5. The system of claim 3, wherein the targeting moiety is a first part of a specific binding pair and the protein of interest comprises a second part of the specific binding pair.

6. The system of claim 1, wherein the first polypeptide or the second polypeptide is linked to a third polypeptide comprising the protein of interest.

7. The system of claim 1, wherein the nucleic acid encoding the first polypeptide and/or the nucleic acid encoding the second polypeptide are operably linked to a tissue or cell specific promoter and/or a regulatable promoter.

8. The system of claim 1, wherein the first polypeptide or second polypeptide are heterologous to the cell.

9. The system of claim 1, wherein the cell is a non-mammalian cell.

10. The system of claim 1, wherein the cell is a plant cell.
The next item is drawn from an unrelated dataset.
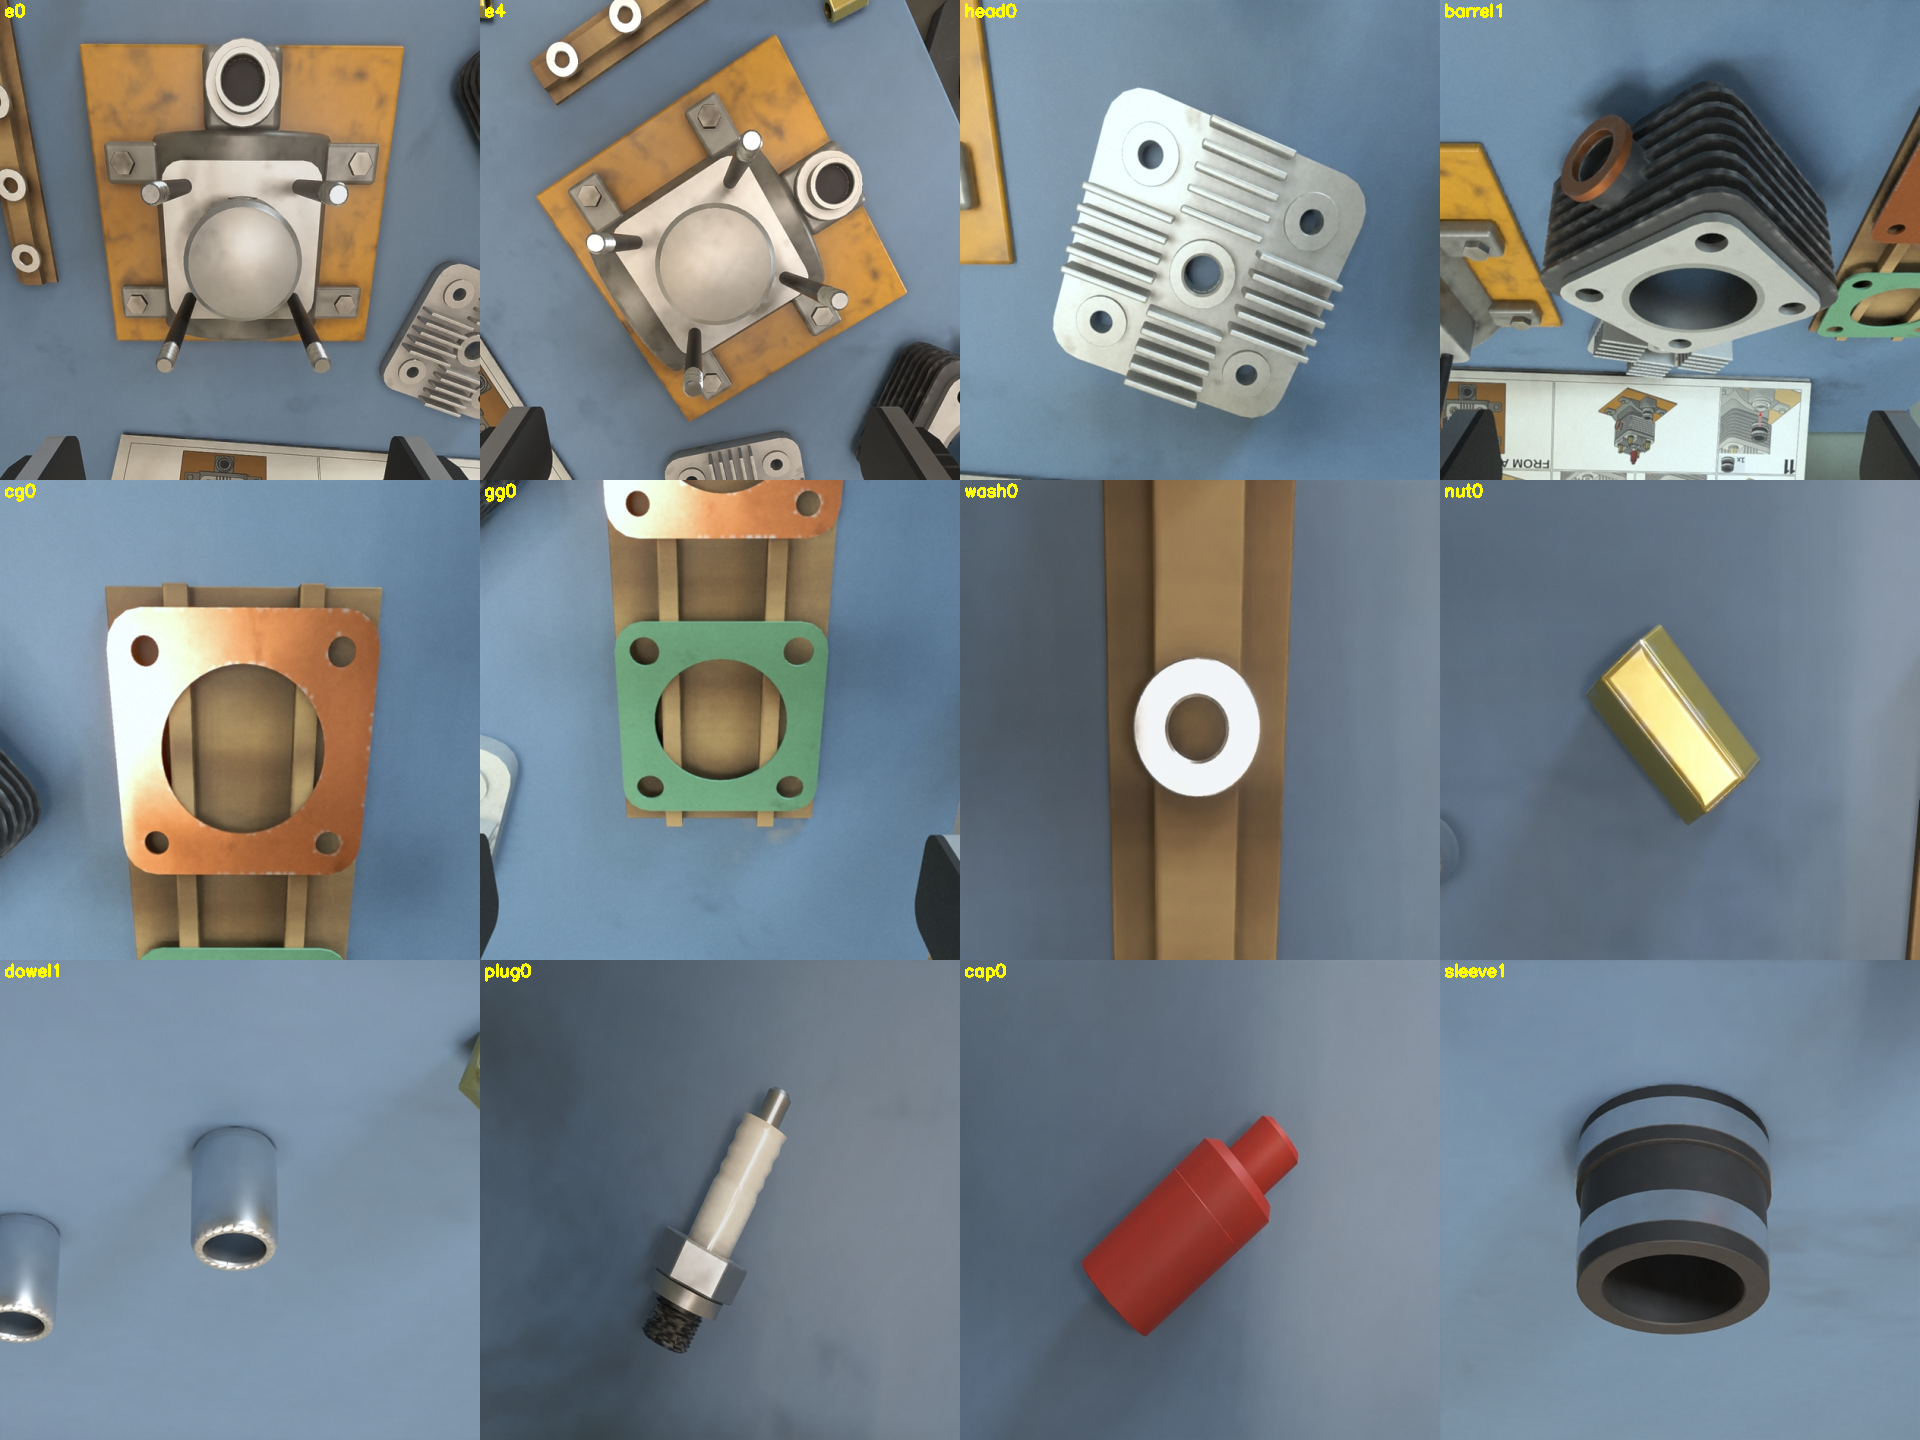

11. The system of claim 1, wherein the protein of interest is a membrane protein, a receptor, a hormone, a transport protein, a transcription factor, a cytoskeletal protein, an extracellular matrix protein, a signal-transduction protein, or an enzyme.

12. A cell comprising a system of claim 1.

13. A plant comprising a system of claim 1 or a cell comprising the system.

14. A fusion protein comprising: a protein of interest; andHomology Region 1b (HR1b) domain of human PKN1 or a polypeptide comprising Leucine-Rich Repeat (LRR) domain and novel E3 ligase (NEL) catalytic domain of SspH1.

15. The fusion protein of claim 14, wherein the protein of interest is linked to the Homology Region 1b (HR1b) domain of human PKN1 or a polypeptide comprising Leucine-Rich Repeat (LRR) domain and novel E3 ligase (NEL) catalytic domain of SspH1 by an amino acid linker.

16. A method for degrading a protein of interest in a cell, comprising contacting the cell with a system of claim 1, wherein the system induces degradation of the protein of interest.

17. The method of claim 16, wherein the cell is a non-mammalian cell.

18. The method of claim 16, wherein the cell is a plant cell.

19. The method of claim 16, wherein the cell is in vitro, ex vivo, or in vivo.

20. The method of claim 19, wherein the method comprises administering the system to a host organism.